A randomized trial of 2 different 4-drug antiretroviral regimens versus a 3-drug regimen, in advanced human immunodeficiency virus disease

To compare long-term virologic benefits of antiretroviral regimens in persons with advanced human immunodeficiency virus (HIV) disease, a randomized, open-label study was conducted of 517 subjects with no or limited previous experience with antiretroviral therapy. Subjects received lamivudine plus zidovudine and indinavir (indinavir group), efavirenz plus indinavir (efavirenz + indinavir group), or nelfinavir plus indinavir (nelfinavir + indinavir group) and were monitored for 2.1 years. Virologic failure was lower in the efavirenz + indinavir group (P = .04) and higher in the nelfinavir + indinavir group (P = .006), compared with that in the indinavir group.
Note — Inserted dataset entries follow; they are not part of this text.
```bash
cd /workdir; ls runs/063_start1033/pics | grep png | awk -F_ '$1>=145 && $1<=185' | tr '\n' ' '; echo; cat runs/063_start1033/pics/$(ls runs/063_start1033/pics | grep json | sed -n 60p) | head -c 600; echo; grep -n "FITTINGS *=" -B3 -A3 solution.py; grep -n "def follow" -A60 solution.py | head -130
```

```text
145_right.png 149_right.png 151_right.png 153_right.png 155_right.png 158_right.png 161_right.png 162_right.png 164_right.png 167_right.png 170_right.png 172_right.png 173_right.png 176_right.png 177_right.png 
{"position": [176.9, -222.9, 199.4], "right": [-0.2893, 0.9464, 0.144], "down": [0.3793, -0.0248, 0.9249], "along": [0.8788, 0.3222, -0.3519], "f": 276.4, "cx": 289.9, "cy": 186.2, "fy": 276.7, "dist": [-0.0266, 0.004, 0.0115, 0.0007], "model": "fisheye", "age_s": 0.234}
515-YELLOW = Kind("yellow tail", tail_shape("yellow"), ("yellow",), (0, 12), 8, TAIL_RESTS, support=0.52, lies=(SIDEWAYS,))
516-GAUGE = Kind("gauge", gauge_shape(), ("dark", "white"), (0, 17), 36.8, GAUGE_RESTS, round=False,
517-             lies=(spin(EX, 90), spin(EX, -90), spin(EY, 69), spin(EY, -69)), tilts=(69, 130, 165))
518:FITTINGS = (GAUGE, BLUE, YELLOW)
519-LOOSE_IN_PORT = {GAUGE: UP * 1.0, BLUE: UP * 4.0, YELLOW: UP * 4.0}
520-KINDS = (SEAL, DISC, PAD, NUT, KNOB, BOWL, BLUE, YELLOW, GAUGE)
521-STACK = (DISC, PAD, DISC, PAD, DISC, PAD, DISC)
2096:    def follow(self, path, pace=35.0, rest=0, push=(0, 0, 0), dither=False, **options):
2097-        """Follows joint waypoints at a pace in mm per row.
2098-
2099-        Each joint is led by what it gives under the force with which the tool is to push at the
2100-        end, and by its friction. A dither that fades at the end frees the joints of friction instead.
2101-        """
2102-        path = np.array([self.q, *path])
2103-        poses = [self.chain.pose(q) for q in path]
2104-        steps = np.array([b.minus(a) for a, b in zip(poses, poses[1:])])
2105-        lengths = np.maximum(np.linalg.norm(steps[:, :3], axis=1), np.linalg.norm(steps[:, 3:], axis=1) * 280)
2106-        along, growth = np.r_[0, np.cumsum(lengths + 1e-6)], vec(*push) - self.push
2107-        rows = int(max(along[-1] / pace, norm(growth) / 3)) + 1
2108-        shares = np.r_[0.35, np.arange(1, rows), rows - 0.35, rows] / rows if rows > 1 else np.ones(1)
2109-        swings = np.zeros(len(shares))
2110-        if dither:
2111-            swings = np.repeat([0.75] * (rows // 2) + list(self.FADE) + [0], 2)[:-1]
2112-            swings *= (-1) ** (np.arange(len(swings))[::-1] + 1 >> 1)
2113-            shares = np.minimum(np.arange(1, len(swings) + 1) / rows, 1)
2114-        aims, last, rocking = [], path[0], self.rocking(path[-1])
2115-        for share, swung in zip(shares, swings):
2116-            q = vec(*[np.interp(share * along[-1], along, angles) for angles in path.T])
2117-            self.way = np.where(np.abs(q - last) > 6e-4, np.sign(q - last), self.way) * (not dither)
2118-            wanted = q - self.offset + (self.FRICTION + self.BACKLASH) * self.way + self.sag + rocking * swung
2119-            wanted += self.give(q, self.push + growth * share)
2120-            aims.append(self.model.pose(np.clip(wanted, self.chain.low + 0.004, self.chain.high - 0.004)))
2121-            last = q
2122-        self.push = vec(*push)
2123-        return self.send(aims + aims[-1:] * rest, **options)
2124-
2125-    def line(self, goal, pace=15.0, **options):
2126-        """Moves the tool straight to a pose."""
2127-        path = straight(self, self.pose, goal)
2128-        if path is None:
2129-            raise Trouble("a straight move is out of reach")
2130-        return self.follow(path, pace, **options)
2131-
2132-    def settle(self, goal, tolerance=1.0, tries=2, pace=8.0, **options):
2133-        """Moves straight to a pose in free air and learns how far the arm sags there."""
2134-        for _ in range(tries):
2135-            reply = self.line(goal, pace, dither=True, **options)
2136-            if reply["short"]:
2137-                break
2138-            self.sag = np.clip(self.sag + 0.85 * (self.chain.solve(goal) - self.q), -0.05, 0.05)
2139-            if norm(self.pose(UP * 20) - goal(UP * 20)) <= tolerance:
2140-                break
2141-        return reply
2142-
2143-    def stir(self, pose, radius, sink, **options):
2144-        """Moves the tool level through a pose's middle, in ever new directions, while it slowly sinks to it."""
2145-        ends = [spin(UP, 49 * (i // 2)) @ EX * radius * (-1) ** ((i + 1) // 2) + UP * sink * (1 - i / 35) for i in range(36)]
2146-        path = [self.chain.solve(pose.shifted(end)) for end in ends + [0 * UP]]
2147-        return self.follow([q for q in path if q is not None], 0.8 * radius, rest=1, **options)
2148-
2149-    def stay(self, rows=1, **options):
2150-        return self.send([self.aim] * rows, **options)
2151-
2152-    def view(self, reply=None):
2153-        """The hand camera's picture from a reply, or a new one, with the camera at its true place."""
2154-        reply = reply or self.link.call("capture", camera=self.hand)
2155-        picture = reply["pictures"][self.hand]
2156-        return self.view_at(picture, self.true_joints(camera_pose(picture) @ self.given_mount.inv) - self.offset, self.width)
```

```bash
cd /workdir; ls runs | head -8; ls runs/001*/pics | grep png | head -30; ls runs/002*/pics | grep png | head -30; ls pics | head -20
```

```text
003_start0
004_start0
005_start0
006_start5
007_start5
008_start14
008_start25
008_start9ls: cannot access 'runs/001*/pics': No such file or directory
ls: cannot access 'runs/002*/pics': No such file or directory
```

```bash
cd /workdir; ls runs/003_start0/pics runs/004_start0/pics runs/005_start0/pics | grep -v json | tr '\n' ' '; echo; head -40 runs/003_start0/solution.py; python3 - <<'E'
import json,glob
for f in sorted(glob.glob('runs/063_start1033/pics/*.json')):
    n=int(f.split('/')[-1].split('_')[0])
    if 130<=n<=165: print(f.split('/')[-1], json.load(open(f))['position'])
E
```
No difference in grade 3 or 4 adverse event rates in the efavirenz + indinavir group (P = .97) and a trend toward an increased rate in the nelfinavir + indinavir group (P = .07), compared with the indinavir group, were noted. A 4-drug regimen containing efavirenz plus indinavir resulted in a superior virologic response, whereas one containing nelfinavir plus indinavir resulted in an inferior response and a greater likelihood of toxicity.